NCAA, State of Florida Go Toe to Toe in Dispute over Open Records

Jul 3, 2009

In Charlie Crist’s short stint as Governor of the state of Florida he has shown that he is not afraid of picking a fight with national organizations.
So when controversy erupted last month about whether a letter sent by NCAA to Florida State University violated the state’s Sunshine Law because of steps taken to keep it private, the NCAA ultimately acquiesced. It provided the document, which was issued in response to FSU’s appeal of sanctions, in redacted form.
The controversy erupted in early June when a sunshine and public records lawyer for Attorney General Bill McCollum said Florida statutes are clear that the NCAA cannot generate a document and deliver it to a state university and designate it to be private.
“Florida law trumps what the NCAA wants and Florida State is obligated to provide access to that document,” Alexis Lambert, the lawyer, told the Associated Press. “Everything about this to me looks like it was a document received in connection with official business. The maker or sender of the document is not allowed to determine the circumstances.”
The NCAA countered in the media that the practice of making the document a private communication protects the integrity of a particular NCAA investigation.
Attorney General Urged NCAA To Comply
The battle escalated days later when McCollum sent a letter to NCAA President Myles Brand, which read:
“In as much as the NCAA has provided the letter in format which the university may only view, but not download or otherwise copy, it appears that the NCAA is therefore acting as the custodian of this record on behalf of the university. A lack of physical custody of a document does not excuse Florida State University from its obligations under Florida law. … I urge your compliance.”

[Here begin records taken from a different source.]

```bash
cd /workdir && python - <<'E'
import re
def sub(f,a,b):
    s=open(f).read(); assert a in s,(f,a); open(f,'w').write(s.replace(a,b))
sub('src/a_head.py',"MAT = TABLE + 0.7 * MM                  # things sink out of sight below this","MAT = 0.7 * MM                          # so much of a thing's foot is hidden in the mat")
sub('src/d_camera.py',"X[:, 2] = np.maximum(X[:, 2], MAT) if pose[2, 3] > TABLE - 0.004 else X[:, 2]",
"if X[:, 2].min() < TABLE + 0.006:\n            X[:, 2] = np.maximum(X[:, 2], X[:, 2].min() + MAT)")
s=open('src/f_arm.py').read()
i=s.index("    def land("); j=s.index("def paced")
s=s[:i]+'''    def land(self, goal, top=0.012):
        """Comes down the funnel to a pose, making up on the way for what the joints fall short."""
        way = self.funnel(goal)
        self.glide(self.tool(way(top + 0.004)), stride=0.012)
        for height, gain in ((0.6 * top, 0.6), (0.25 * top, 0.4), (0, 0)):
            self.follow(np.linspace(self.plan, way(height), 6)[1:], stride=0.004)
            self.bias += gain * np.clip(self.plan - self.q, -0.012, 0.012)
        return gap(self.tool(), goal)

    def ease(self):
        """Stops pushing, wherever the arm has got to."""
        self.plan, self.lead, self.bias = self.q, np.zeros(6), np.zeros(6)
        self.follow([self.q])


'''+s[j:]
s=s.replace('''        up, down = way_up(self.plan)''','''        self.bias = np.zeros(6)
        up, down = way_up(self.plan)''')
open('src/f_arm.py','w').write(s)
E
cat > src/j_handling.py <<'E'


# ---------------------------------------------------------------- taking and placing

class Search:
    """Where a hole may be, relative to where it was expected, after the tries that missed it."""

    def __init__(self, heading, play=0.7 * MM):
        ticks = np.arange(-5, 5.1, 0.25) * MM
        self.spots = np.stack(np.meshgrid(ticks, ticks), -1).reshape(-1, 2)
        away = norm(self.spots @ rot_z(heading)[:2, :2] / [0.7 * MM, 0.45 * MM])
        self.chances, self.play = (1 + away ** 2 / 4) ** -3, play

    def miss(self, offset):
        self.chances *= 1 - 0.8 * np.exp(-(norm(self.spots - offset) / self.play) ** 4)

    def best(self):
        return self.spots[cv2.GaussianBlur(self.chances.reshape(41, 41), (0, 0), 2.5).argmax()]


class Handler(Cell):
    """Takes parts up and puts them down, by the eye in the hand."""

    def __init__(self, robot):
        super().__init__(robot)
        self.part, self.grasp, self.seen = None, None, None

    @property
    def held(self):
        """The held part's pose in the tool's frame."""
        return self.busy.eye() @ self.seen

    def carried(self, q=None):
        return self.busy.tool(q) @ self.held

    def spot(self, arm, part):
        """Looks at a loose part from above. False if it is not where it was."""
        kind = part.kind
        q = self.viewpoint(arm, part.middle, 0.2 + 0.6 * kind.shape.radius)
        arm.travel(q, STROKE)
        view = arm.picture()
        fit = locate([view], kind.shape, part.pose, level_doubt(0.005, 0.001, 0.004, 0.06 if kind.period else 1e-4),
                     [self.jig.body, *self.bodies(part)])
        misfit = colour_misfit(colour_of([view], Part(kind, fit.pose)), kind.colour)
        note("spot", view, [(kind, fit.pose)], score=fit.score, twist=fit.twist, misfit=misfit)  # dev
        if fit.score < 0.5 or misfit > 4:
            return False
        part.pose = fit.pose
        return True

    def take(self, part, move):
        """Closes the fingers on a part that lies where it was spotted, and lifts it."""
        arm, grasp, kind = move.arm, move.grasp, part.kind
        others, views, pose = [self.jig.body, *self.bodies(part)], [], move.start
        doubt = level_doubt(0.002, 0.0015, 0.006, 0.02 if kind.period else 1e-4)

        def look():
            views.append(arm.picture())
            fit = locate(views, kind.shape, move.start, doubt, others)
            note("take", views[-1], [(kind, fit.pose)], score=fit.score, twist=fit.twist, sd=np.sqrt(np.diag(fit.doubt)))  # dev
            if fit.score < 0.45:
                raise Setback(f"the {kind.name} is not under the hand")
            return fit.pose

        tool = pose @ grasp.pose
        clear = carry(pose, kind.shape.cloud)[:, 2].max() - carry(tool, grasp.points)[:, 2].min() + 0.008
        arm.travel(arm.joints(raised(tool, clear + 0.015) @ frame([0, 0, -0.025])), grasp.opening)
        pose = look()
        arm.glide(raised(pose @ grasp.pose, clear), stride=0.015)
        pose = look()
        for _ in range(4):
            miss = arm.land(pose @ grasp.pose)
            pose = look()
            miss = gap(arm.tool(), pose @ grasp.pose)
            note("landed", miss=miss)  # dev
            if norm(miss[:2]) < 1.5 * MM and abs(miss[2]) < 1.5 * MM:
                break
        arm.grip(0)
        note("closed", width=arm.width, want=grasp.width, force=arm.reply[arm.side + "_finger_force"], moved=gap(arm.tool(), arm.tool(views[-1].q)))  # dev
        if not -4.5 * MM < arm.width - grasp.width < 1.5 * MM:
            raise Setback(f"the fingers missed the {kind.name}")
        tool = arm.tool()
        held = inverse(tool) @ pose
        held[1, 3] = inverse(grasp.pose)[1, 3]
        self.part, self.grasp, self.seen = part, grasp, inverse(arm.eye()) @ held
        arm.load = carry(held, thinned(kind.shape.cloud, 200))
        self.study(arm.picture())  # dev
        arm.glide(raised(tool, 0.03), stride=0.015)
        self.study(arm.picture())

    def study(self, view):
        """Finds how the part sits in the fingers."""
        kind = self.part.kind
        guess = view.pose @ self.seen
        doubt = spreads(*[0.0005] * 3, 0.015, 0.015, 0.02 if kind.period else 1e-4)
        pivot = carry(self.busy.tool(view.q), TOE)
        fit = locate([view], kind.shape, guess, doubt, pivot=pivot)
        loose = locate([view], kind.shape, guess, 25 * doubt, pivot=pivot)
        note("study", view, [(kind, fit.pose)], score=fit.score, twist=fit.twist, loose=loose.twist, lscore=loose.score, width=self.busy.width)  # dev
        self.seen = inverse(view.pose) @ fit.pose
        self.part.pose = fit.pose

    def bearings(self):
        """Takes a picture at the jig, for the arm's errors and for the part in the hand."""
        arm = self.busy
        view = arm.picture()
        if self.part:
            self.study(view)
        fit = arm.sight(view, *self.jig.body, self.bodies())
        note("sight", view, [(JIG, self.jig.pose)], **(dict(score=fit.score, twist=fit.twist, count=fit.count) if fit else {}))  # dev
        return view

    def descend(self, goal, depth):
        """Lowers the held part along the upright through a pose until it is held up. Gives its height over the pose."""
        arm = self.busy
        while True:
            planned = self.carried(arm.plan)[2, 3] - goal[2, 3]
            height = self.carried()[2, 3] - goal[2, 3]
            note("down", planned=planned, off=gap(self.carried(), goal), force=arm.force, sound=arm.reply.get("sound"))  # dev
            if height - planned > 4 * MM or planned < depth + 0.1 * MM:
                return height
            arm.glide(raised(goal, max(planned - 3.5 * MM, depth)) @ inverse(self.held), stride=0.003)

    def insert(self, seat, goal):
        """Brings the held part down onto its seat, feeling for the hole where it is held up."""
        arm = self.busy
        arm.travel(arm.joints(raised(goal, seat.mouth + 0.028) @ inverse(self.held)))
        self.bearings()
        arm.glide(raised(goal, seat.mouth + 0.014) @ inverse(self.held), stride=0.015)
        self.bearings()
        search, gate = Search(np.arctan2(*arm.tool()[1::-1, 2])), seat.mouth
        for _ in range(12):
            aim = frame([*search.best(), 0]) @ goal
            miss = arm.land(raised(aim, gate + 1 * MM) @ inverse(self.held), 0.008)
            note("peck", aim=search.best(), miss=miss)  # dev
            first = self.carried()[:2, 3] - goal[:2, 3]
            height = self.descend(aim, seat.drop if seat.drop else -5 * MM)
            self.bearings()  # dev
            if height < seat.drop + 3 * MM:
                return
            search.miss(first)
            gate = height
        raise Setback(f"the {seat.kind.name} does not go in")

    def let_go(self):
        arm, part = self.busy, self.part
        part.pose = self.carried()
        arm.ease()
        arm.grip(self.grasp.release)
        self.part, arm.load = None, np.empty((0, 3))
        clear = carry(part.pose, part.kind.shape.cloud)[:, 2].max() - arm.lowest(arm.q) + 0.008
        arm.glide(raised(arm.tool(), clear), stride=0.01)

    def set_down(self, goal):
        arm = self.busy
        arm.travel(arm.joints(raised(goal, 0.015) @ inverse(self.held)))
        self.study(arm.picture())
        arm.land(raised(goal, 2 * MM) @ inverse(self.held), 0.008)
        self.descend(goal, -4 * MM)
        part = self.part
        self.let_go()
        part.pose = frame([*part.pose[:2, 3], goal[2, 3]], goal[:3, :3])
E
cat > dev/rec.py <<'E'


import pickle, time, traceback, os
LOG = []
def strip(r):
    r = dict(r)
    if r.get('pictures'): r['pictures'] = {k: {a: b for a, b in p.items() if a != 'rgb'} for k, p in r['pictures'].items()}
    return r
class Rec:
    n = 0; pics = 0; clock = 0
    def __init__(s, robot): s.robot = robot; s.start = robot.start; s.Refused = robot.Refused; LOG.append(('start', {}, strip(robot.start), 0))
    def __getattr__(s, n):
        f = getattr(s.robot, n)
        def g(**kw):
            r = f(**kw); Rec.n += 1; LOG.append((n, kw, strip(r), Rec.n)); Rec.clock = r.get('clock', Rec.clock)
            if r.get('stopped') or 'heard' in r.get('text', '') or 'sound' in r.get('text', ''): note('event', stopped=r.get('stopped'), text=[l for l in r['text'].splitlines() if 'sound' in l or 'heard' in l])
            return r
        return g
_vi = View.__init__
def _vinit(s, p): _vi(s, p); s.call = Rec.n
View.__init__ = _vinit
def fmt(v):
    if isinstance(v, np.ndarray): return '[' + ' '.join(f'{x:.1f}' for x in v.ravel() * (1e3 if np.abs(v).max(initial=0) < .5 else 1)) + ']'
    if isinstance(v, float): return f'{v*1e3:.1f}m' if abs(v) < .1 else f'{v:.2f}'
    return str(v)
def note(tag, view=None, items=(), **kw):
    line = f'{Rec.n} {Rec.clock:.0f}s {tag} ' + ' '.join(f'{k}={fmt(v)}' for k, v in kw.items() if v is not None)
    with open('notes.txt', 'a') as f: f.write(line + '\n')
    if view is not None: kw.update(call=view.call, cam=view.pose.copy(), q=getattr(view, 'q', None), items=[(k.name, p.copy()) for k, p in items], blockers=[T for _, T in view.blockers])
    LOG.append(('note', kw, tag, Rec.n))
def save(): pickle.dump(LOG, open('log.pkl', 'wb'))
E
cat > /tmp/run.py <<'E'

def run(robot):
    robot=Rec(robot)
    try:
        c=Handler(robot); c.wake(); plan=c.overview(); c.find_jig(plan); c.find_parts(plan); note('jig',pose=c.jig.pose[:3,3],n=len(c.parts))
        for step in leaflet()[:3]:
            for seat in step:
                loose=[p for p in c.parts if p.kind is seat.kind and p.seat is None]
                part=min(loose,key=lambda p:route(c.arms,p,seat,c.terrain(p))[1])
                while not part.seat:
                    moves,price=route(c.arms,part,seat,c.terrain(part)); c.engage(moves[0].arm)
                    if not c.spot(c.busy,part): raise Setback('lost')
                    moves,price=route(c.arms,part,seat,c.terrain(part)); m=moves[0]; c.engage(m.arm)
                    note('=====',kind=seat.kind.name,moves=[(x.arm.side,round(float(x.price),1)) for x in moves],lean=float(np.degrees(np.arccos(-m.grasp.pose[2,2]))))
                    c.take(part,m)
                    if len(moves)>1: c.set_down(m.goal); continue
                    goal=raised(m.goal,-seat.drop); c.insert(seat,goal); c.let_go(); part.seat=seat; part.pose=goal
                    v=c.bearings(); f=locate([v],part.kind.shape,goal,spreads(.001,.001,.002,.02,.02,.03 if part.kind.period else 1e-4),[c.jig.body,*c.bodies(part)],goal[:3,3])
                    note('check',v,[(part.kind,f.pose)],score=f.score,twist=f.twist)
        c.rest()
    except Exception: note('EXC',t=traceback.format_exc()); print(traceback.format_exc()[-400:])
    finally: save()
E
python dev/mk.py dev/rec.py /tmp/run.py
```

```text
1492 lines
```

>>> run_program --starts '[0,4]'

The media the stepped in to the fray the following week, filing its own lawsuit on June 15, charging the NCAA and FSU with scheming to violate open government laws by not making correspondence public.
“This action concerns a scheme created to avoid public access,” according to the lawsuit. “The scheme developed by the NCAA and aided by FSU and its counsel is particularly insidious to Florida’s constitutional and statutory guarantee of access to public records.”
A couple days later, the NCAA agreed to permit FSU to provide the document as long as it was redacted for student privacy concerns.
NCAA Director of Legal Affairs Naima M. Stevenson wrote to FSU General Counsel Betty Steffens, that “the NCAA will not object to FSU’s disclosure of the response provided FSU complies with applicable federal and state privacy laws and exemptions.”